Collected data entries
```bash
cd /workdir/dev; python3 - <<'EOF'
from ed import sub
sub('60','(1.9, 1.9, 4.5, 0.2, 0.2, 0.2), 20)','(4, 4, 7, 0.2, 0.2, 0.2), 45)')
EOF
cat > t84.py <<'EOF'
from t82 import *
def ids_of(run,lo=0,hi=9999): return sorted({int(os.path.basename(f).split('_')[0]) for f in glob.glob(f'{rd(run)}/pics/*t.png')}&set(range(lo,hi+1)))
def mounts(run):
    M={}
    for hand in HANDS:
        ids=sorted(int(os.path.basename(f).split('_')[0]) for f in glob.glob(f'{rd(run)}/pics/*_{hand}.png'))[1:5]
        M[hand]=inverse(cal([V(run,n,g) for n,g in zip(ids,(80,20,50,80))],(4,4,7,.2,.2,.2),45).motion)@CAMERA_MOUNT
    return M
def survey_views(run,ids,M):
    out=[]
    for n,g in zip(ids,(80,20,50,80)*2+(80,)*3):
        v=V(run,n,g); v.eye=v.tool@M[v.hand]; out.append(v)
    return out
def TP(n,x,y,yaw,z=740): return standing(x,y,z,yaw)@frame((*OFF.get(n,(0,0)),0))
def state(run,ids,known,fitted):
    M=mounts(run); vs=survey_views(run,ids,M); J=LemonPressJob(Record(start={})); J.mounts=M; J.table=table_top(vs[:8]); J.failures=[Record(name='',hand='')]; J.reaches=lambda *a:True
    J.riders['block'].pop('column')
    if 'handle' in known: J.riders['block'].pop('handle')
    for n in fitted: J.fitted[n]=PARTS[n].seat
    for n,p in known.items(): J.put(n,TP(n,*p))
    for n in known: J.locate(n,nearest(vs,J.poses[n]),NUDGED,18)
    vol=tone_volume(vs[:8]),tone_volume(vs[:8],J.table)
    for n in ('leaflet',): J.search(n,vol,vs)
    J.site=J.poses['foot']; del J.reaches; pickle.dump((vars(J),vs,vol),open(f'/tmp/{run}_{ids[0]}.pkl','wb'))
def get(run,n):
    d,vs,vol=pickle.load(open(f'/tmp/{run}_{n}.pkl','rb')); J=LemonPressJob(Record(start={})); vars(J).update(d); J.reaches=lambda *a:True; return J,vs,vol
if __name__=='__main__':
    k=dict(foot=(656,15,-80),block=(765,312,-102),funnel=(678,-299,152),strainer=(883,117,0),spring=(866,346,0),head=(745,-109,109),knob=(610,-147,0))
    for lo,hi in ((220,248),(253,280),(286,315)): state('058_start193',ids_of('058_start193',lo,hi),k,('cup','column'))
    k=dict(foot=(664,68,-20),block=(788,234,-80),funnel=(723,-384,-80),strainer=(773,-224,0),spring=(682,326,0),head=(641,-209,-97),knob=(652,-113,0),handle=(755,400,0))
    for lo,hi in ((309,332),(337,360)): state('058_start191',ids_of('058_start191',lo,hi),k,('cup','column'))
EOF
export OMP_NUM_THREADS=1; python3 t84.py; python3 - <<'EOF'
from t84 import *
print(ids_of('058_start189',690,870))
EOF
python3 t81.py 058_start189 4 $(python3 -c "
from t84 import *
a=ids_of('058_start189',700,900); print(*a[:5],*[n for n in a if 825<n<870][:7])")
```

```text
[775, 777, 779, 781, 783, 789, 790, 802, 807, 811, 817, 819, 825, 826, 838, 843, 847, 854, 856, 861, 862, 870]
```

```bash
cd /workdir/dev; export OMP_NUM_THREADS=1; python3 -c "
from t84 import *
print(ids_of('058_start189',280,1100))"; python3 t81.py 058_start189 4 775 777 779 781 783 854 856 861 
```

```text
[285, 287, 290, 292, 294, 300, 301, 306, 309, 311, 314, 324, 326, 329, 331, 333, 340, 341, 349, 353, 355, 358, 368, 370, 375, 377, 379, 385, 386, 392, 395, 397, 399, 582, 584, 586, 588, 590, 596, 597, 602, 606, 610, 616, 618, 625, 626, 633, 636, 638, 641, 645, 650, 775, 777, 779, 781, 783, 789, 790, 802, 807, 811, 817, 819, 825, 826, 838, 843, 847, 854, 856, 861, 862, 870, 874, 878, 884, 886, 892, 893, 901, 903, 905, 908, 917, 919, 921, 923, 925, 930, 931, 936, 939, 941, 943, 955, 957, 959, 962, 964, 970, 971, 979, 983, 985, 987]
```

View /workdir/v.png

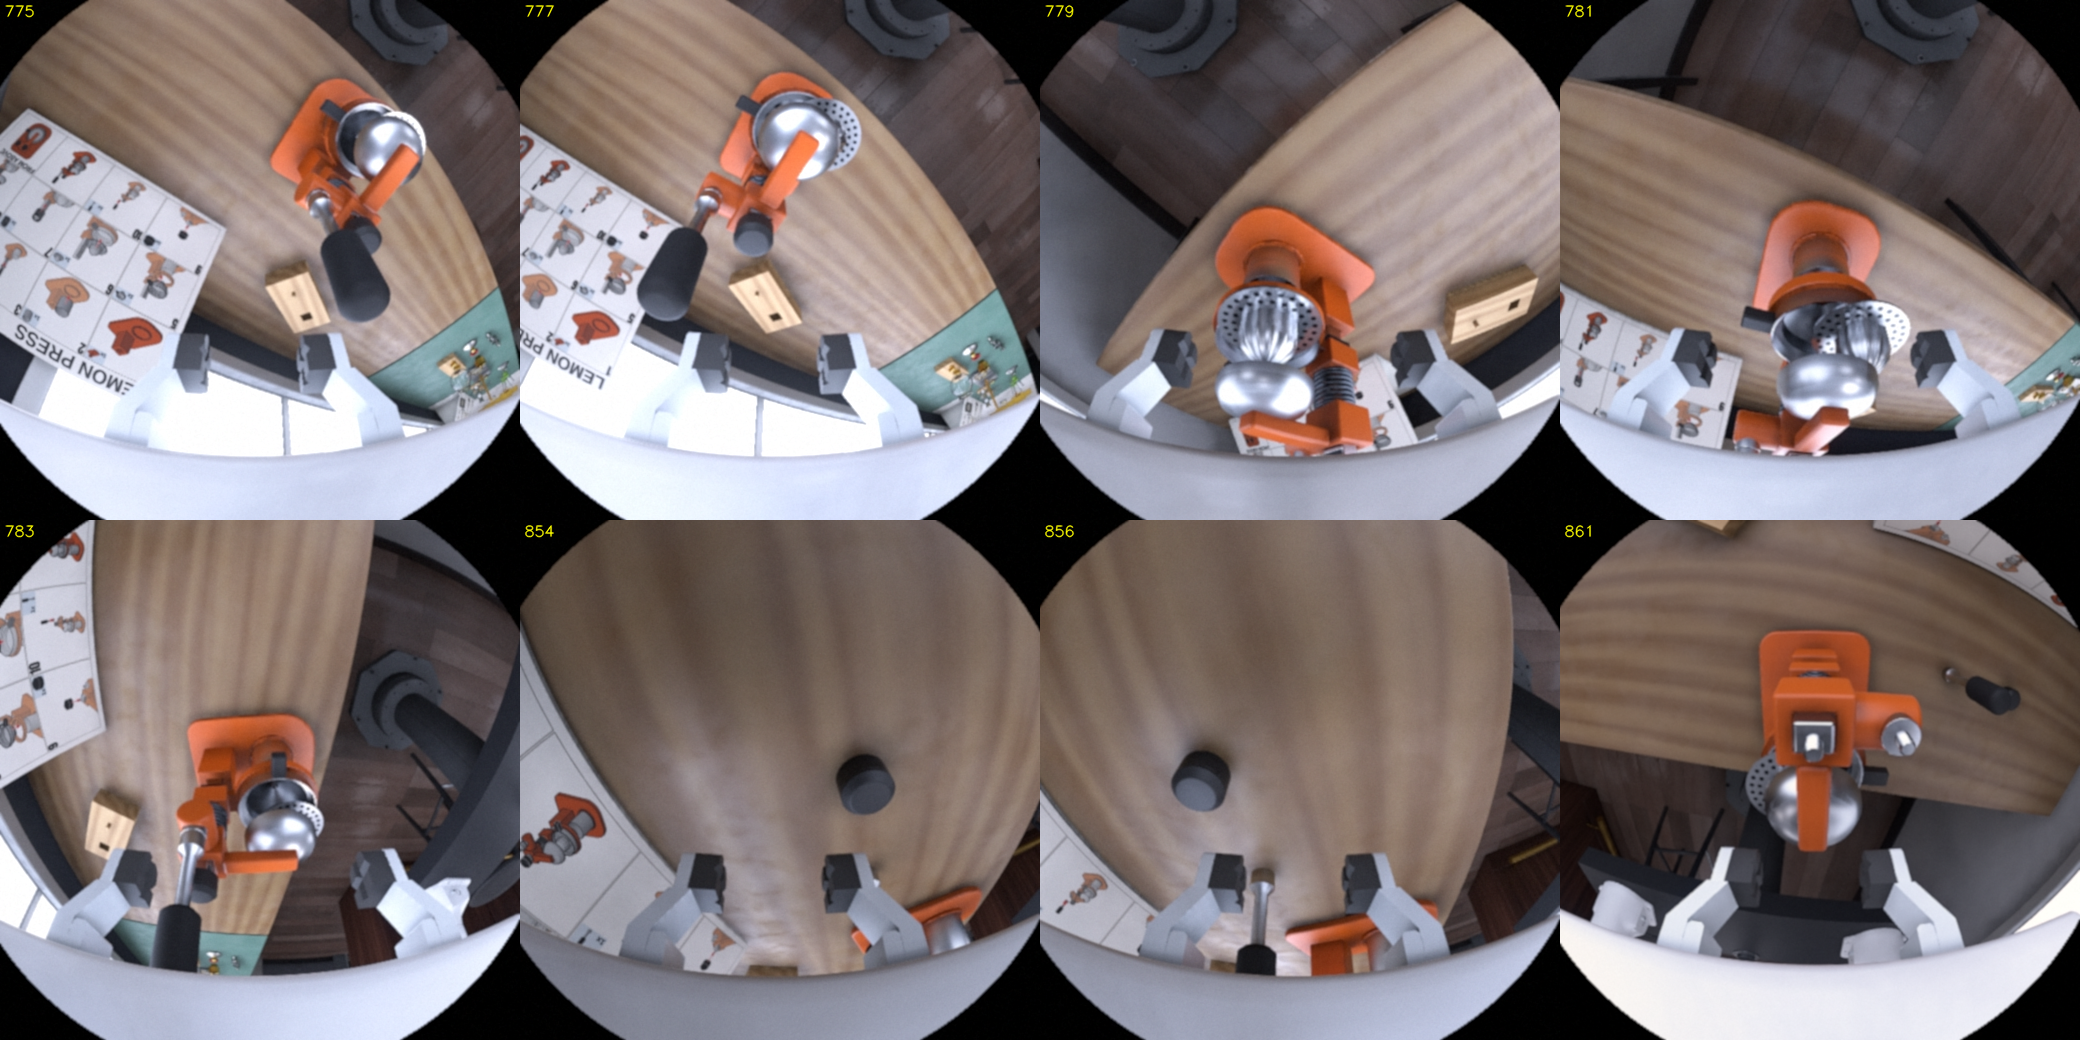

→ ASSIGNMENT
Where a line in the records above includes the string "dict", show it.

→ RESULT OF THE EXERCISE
    k=dict(foot=(656,15,-80),block=(765,312,-102),funnel=(678,-299,152),strainer=(883,117,0),spring=(866,346,0),head=(745,-109,109),knob=(610,-147,0))
    k=dict(foot=(664,68,-20),block=(788,234,-80),funnel=(723,-384,-80),strainer=(773,-224,0),spring=(682,326,0),head=(641,-209,-97),knob=(652,-113,0),handle=(755,400,0))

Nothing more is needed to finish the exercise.